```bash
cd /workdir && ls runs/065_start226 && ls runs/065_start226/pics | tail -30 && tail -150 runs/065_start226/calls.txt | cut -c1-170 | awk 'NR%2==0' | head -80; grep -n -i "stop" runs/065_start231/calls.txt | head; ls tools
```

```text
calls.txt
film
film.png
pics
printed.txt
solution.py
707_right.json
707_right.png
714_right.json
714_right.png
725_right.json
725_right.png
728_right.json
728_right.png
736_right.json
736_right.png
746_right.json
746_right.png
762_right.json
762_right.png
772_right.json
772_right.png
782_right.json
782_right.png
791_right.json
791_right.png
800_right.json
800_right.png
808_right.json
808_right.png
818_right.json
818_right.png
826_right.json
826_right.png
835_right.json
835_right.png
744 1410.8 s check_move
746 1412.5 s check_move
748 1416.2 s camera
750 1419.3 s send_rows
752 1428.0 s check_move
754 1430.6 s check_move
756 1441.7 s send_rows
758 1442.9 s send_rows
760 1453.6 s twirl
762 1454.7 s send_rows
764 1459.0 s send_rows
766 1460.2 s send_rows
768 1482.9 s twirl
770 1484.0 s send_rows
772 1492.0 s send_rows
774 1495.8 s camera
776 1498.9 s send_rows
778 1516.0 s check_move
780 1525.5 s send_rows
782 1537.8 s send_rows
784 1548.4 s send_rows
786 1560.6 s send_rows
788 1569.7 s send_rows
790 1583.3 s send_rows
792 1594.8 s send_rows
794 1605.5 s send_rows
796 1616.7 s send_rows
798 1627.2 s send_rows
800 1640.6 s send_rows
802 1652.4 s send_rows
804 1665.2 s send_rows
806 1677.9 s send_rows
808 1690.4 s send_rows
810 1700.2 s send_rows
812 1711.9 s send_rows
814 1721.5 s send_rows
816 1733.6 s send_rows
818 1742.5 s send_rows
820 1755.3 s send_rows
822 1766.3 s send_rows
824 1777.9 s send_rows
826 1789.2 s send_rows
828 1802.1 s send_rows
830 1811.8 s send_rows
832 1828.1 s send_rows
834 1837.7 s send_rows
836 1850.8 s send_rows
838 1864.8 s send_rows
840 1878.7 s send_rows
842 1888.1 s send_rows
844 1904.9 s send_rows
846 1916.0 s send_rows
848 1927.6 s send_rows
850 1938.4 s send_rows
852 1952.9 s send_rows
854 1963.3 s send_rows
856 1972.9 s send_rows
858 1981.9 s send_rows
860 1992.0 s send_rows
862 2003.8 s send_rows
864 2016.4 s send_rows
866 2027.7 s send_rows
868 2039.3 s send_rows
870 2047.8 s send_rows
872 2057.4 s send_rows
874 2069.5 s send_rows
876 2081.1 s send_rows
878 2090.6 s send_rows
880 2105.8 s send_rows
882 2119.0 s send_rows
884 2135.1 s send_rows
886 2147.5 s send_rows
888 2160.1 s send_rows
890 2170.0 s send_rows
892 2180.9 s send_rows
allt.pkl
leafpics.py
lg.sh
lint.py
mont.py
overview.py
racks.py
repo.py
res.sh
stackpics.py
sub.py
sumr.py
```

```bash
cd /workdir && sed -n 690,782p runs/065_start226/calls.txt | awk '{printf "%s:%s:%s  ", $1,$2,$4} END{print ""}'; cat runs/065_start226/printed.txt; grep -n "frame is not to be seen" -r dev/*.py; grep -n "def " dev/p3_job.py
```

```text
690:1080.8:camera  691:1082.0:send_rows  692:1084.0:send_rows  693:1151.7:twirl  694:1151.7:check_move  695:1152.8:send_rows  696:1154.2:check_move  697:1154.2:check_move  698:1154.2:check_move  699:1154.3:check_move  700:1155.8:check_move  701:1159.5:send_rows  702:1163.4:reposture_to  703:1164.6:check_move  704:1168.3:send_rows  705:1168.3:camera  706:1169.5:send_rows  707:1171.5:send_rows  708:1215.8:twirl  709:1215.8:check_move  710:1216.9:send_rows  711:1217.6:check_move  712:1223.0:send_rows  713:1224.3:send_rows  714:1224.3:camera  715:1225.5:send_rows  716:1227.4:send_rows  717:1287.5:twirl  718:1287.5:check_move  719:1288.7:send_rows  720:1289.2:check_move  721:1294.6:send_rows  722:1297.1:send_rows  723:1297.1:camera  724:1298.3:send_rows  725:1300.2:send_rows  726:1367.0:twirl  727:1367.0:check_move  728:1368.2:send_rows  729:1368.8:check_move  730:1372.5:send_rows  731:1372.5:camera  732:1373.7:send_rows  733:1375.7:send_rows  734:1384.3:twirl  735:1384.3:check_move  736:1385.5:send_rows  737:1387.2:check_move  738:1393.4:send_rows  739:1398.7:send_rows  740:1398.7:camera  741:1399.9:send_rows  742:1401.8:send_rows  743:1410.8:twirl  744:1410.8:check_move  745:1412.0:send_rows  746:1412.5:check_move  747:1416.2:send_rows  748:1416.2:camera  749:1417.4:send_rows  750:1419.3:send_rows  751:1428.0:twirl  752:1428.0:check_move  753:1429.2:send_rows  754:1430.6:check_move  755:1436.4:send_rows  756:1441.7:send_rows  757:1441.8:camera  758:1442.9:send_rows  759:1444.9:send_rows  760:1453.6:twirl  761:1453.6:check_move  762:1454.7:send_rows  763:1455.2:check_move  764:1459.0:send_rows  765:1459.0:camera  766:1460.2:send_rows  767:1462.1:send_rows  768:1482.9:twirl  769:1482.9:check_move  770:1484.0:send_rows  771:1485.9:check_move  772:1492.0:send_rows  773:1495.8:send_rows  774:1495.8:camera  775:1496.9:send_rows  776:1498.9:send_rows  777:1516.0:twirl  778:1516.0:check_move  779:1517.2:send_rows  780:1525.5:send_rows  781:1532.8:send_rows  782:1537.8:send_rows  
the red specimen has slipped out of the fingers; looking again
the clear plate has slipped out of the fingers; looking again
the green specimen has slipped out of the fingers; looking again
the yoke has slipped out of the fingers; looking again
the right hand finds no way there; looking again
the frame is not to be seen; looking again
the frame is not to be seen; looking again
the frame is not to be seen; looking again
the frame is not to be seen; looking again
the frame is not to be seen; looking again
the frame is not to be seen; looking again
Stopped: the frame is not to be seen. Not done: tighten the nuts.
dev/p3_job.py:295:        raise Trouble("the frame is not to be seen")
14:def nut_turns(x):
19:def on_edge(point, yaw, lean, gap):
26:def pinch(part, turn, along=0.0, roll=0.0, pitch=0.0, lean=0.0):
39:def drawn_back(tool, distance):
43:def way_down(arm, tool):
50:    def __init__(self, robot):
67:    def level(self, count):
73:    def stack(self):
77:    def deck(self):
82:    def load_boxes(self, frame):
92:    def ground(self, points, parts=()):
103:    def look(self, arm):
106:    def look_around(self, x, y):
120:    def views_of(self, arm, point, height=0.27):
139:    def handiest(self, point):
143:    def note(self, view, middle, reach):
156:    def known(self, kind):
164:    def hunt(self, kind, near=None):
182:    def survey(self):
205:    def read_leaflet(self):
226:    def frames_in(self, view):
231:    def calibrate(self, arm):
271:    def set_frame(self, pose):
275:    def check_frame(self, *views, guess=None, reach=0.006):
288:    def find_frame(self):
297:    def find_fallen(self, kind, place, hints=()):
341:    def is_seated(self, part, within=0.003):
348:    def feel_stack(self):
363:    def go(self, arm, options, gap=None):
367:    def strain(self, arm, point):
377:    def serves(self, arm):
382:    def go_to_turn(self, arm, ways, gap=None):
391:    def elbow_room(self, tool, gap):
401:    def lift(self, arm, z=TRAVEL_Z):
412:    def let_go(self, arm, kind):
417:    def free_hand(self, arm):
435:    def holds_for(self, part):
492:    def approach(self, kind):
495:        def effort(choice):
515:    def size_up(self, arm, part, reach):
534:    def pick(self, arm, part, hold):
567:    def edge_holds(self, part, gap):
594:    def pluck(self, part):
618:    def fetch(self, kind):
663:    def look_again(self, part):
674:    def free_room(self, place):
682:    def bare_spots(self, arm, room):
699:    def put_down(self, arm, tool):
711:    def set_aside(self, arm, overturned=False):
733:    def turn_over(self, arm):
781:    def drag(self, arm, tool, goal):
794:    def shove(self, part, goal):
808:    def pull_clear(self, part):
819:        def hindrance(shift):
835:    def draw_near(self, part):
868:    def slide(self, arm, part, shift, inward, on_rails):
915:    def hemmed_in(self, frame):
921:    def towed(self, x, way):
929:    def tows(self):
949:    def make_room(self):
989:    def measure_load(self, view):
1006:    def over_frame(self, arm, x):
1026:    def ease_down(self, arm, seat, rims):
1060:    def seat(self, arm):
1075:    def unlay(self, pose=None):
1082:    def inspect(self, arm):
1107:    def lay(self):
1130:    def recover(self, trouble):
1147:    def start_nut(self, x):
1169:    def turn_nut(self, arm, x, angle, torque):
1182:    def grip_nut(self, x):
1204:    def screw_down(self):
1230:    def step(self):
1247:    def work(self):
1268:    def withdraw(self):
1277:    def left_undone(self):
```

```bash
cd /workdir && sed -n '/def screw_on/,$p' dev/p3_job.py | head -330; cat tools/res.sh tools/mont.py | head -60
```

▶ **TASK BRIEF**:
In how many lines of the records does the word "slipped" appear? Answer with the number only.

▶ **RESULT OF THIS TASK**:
4